Dalam
pendidikan disekolah sering kalanya guru melakukan metode diskusi untuk
menciptakan pembukaan keran pikiran. Negara kita memang negara demokrasi tapi
sayang negara yang kita banggakan ini nampaknya malu-malu dalam menjalankan
demokrasi dalam bidang pendidikan. Saya jadi teringat buku Soe Hok Gie tentang
diskusi yang terjadi antara guru dan murid
Ketika kelas III mulai aku sudah janji tak
mau debat lagi dengan dia. Aku akan pasif saja selama berada dikelas. Tapi dia
nyuruh aku. Terpaksa, adu lidah pula, walaupun sedikit. Dia tanya tentang
kebudayaan Trinil. Ada yang jawab itu kebudayaan setengah manusia dan setengah
kera. (sejak kapan kera berkebudayaan? Apakah memetik buah dengan tangan oleh
kera sama dengan kebudayaan?). dia lalu tanya padaku. Aku bilang tak tahu
tentang kebudayaan Trinil. Sebab Phithecantropus erectus tidak meninggalkan
benda budaya. Kita mendapati makhluk yang sama (homo pekinensis) yang meningallkan
benda-benda budaya. Jadi mungkin Kebudayaan Trinil sama dengan kebudayaan Homo
pekinensis. Tapi dia bilang itu kurang benar. Pokoknya ia memutar-mutar. Aku
diam saja, nanti dia marah kalo aku sebut benar-benaran. (catatan seorang
demonstran – soe hok gie)
soe hok gie |
Ini
adalah contoh diskusi yang terjadi ditahun 1960 pada zaman Soe Hok Gie, selazimnya
seorang guru, seharusnya mempunyai sesuatu yang lebih. Lebih paham, lebih
pintar dan lebih bijak. Namun apa yang terjadi di diskusi tersebut, si guru
hanya mencari kesalahan siswa dan tiada yang lebih jahat daripada “menjatuhkan
siswa didepan teman-teman”. Dalam sosiologi ada sebuah teori labeling, yaitu menjadikan
label atau trend mark seseorang. Dalam hal ini kita bisa melihat si murid yang
mempunyai pemikiran berbeda dengan si guru malah dijatuhkan lalu dianggap
“pembangkang”.
Dalam
metode diskusi, guru dituntut mempunyai pengetahuan yang mumpuni, tidak
ketinggalan jaman dan mampu mendalami bahasa siswa. Saya ambil contoh, berapa
jumlah skripsi yang ada di Universitas di jakarta?? Apakah itu merubah cara
pikir penduduk jakarta?? Tidak!! Karena skripsi itu menggunakan bahasa baku
atau ilmiah sehingga sulit bagai masyarakat menguyah hasil penelitian tersebut.

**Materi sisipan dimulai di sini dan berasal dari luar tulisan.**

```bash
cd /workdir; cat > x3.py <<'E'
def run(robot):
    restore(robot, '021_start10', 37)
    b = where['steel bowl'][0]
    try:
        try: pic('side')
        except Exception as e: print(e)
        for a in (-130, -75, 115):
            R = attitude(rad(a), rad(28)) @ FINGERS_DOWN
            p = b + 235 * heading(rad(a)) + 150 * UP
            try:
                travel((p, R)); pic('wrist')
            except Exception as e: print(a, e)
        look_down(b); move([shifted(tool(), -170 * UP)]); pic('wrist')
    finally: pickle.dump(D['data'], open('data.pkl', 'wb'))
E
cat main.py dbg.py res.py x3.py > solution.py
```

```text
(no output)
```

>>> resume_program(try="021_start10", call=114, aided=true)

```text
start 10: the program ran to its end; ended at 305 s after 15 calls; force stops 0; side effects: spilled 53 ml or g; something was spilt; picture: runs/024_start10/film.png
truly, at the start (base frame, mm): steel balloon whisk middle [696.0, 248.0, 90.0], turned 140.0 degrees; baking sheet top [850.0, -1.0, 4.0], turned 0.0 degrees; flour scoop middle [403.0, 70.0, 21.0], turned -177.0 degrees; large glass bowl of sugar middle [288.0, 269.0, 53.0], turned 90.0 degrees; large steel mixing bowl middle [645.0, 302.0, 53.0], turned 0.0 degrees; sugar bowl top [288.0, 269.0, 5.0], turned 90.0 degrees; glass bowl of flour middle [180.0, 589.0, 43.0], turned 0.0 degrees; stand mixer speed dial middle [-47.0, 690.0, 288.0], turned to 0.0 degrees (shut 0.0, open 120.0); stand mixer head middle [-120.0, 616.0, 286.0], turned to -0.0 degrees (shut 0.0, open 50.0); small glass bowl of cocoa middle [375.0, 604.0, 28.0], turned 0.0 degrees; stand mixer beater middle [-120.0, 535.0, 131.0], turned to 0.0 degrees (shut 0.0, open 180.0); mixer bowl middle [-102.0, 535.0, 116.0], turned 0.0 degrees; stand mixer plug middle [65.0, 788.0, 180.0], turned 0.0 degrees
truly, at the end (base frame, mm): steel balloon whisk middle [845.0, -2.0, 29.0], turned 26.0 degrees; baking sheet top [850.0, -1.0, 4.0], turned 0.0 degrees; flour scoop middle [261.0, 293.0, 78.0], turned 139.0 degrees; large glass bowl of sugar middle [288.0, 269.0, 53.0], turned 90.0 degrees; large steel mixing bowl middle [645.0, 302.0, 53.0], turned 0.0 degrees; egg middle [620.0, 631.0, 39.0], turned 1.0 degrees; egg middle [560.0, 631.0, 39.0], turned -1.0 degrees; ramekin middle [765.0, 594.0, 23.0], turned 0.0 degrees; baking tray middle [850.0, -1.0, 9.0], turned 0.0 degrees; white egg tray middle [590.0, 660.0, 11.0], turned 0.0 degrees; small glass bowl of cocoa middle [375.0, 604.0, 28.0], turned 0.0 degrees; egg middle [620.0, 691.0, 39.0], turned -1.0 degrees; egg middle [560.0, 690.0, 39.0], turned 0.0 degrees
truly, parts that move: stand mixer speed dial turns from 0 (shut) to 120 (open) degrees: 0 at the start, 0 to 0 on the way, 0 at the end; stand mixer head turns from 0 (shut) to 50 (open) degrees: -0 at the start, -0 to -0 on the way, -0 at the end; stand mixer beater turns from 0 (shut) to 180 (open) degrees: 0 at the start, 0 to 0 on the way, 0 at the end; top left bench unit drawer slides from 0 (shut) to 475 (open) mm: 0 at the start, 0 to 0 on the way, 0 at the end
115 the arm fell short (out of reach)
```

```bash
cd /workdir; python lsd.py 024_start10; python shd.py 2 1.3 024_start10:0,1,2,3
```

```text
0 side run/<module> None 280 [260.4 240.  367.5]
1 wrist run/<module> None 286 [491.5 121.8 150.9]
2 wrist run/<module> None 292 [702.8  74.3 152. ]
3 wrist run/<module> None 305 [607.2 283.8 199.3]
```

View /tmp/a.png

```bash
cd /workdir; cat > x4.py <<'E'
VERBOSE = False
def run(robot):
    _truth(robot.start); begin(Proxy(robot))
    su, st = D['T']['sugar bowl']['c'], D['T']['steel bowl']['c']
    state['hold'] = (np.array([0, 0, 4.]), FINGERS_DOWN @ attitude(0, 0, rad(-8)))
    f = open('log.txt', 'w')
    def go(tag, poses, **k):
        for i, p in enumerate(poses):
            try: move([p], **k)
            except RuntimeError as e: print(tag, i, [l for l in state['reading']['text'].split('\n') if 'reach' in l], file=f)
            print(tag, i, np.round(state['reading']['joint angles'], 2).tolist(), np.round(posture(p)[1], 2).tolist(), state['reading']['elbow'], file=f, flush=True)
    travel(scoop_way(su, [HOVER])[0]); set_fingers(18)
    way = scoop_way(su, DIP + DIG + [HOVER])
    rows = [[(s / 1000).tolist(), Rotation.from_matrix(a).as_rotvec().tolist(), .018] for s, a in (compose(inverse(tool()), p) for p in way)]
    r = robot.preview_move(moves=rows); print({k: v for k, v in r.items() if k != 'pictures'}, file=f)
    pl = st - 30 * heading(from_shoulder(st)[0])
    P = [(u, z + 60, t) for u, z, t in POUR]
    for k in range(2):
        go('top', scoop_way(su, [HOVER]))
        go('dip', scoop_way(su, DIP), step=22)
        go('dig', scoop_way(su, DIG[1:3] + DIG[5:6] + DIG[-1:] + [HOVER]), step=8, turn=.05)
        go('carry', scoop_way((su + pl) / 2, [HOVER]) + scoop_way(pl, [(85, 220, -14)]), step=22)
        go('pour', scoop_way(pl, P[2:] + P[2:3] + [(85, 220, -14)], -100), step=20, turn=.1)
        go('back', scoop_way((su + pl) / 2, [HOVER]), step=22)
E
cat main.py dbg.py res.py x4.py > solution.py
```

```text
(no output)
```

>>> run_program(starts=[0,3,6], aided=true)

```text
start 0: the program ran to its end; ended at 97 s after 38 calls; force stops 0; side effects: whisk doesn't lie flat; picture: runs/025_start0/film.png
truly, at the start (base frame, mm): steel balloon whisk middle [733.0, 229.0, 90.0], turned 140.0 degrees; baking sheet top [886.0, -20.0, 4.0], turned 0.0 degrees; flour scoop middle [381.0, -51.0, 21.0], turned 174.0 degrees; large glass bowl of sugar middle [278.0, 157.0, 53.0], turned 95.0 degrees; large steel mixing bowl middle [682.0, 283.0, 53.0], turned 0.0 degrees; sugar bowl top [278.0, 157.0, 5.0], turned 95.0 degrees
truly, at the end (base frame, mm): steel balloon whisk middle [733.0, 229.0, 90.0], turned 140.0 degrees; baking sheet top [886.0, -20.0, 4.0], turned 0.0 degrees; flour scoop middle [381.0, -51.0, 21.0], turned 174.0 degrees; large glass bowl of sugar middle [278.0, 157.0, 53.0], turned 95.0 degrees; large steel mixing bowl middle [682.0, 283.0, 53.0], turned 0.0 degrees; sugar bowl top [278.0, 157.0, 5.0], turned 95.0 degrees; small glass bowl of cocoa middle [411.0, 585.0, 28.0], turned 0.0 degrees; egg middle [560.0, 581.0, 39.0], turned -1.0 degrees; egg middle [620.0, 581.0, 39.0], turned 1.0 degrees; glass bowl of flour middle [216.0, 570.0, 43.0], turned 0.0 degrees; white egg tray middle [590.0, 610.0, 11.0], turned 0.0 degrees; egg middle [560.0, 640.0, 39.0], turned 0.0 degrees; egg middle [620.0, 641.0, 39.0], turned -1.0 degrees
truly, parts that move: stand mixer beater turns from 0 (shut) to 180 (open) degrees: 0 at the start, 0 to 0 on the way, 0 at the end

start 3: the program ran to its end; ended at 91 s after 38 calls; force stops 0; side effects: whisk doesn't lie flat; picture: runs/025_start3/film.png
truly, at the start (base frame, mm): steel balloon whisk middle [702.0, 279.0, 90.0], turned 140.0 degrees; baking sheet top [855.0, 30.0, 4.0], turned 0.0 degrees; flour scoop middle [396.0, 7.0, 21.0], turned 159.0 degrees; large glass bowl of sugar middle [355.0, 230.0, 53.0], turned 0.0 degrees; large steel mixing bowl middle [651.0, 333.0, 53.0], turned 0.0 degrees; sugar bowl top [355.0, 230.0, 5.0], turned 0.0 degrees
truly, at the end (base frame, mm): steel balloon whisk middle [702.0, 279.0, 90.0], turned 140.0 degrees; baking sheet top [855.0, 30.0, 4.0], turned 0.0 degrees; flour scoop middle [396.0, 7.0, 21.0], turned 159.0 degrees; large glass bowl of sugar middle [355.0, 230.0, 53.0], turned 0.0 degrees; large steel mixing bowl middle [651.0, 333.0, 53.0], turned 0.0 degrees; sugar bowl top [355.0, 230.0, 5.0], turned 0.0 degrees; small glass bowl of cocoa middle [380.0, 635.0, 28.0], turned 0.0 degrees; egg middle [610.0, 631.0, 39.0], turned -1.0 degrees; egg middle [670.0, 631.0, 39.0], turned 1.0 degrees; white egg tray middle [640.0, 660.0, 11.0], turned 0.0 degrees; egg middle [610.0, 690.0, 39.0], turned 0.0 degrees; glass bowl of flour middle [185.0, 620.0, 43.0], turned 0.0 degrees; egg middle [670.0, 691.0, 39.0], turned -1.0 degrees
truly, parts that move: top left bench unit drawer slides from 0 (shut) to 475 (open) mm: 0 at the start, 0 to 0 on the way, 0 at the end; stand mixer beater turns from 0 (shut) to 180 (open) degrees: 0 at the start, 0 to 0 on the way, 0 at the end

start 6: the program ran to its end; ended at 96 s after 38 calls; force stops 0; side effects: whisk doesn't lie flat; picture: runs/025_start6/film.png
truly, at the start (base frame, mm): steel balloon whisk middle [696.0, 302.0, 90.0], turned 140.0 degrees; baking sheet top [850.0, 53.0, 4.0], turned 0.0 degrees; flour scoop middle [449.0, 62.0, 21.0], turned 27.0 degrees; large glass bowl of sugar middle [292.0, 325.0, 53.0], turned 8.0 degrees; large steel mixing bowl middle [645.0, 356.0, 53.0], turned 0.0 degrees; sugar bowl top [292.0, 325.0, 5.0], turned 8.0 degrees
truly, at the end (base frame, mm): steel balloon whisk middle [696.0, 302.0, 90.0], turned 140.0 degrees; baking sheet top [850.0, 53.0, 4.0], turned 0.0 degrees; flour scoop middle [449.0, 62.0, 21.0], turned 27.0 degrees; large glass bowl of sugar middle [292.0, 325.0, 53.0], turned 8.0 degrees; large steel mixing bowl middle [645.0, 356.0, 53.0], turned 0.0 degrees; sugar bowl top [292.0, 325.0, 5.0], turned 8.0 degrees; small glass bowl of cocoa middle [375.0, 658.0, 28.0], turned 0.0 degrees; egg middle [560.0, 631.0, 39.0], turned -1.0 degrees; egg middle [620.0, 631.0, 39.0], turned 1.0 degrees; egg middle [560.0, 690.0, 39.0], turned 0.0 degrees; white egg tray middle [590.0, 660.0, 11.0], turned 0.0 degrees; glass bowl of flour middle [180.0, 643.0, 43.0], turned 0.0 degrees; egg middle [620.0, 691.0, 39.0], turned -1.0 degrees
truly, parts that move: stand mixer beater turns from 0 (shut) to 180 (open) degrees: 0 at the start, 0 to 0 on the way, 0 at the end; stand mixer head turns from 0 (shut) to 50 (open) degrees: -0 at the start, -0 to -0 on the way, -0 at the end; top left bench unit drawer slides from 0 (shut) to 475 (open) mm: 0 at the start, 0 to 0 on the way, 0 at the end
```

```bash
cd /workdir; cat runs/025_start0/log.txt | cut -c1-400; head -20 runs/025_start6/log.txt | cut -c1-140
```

Karena sejatinya orang pintar adalah bukan karena title S1 sampai Profesor,
tapi yang mampu menterjemahkan bahasa ilmiah ke bahasa sehari-hari. Sehingga
skripsi atau makalah maupun paper
bisa berguna dalam kehidupan sosial, lalu kembali ke masalah diskusi, sebagai
tenaga guru yang profesional kita juga harus mampu mengerti dengan bahasa anak
sekarang (modern) sehingga lebih mudah memberikan materi kepada mereka dan yang
pasti jangan mengadili suatu statement tapi lebih baik menggiring sebuah opini
agar menjadi wacana yang bisa didebatkan, itulah isi maksud diskusi. Bisa jadi
murid lebih tahu dari guru karena dunia internet (baca ; Global )Tidak ada yang
final dalam diskusi, dan memang tidak ada yang final di pengetahuan sosial.
Karena semua akan selalu *berdialektika.